Frost shrugged. ‘Fair enough. But if you ever change your mind

…’ He looked out into the rain again and noticed Lewis’s car was still parked outside. It should have been taken back to the station. Something else he had forgotten about. ‘Why aren’t you waiting inside, out of the rain?’ he asked.

‘I haven’t got the key,’ she told him.

‘Didn’t the bastards let you have the key – ’ began Frost, stopping suddenly as he realised the key was in his pocket. He was about to hand it over, but dropped it back into his pocket again.

‘Hell, why are we guarding this place? The autopsy’s over, no bits are missing and if anyone wants to break in and pinch any of that meat, they’re welcome. Hop in my car, I’ll drive you back to the station, then I’m off home to get my head down for a couple of hours.’
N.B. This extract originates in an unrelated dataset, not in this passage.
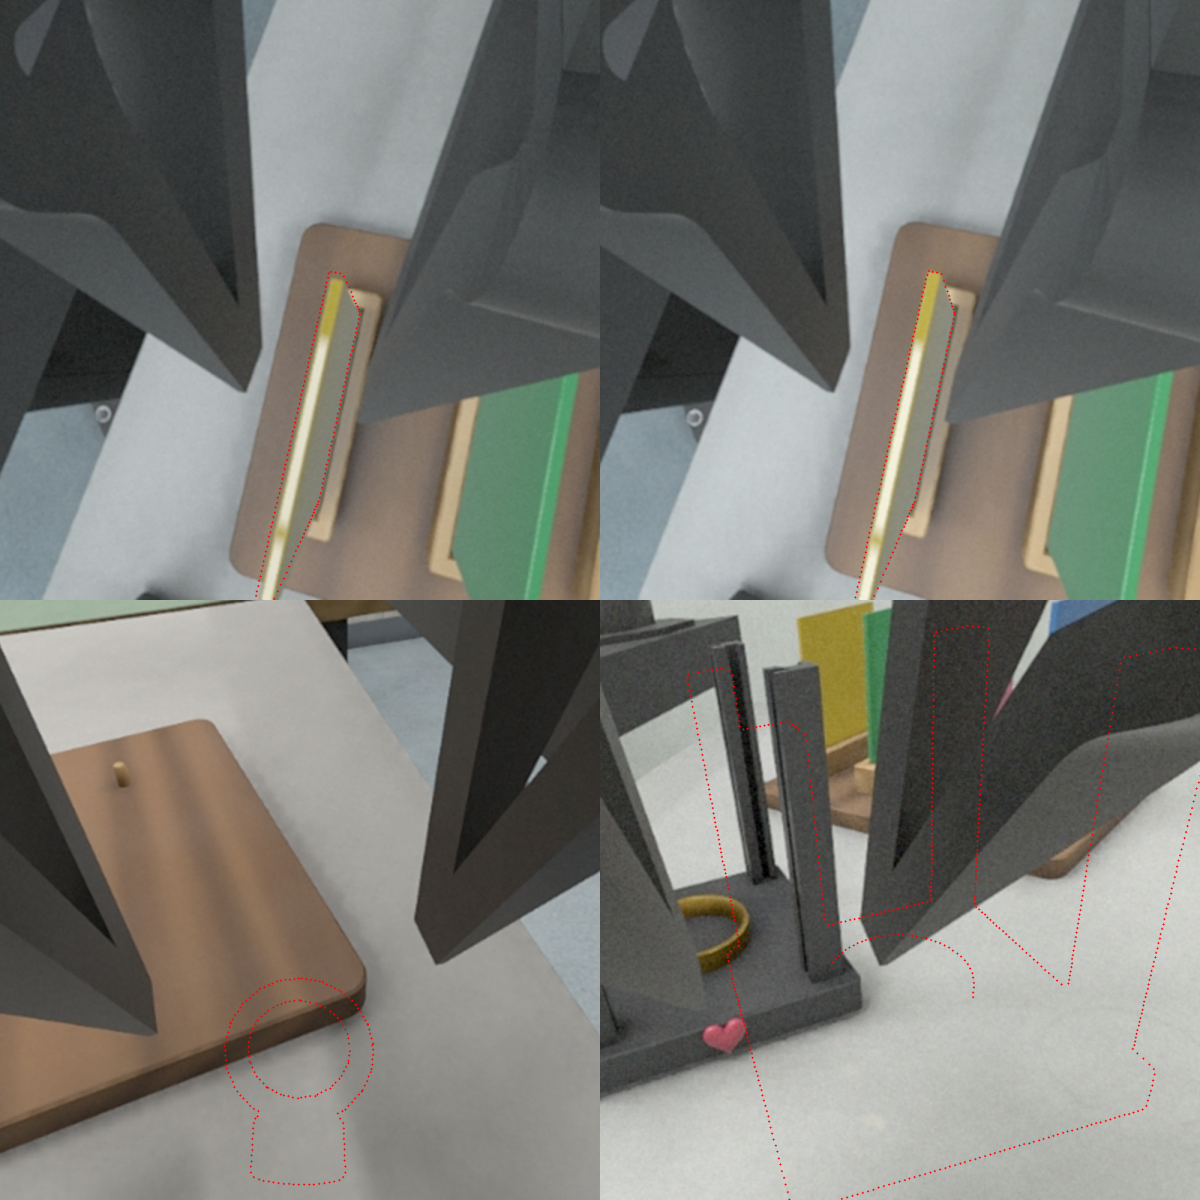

As he slowed down and waited for the traffic lights to change, he looked at her out of the corner of his eye. Her face was reflecting the red glow of the stop signal… red like the dress his wife wore that Christmas. God, the kid was a cracker. A stubborn little cow, but a cracker. She reminded him of his wife when she was that age.

The lights turned green and the car jerked for ward. You’re getting to be a bleeding maudlin old sod, he told himself.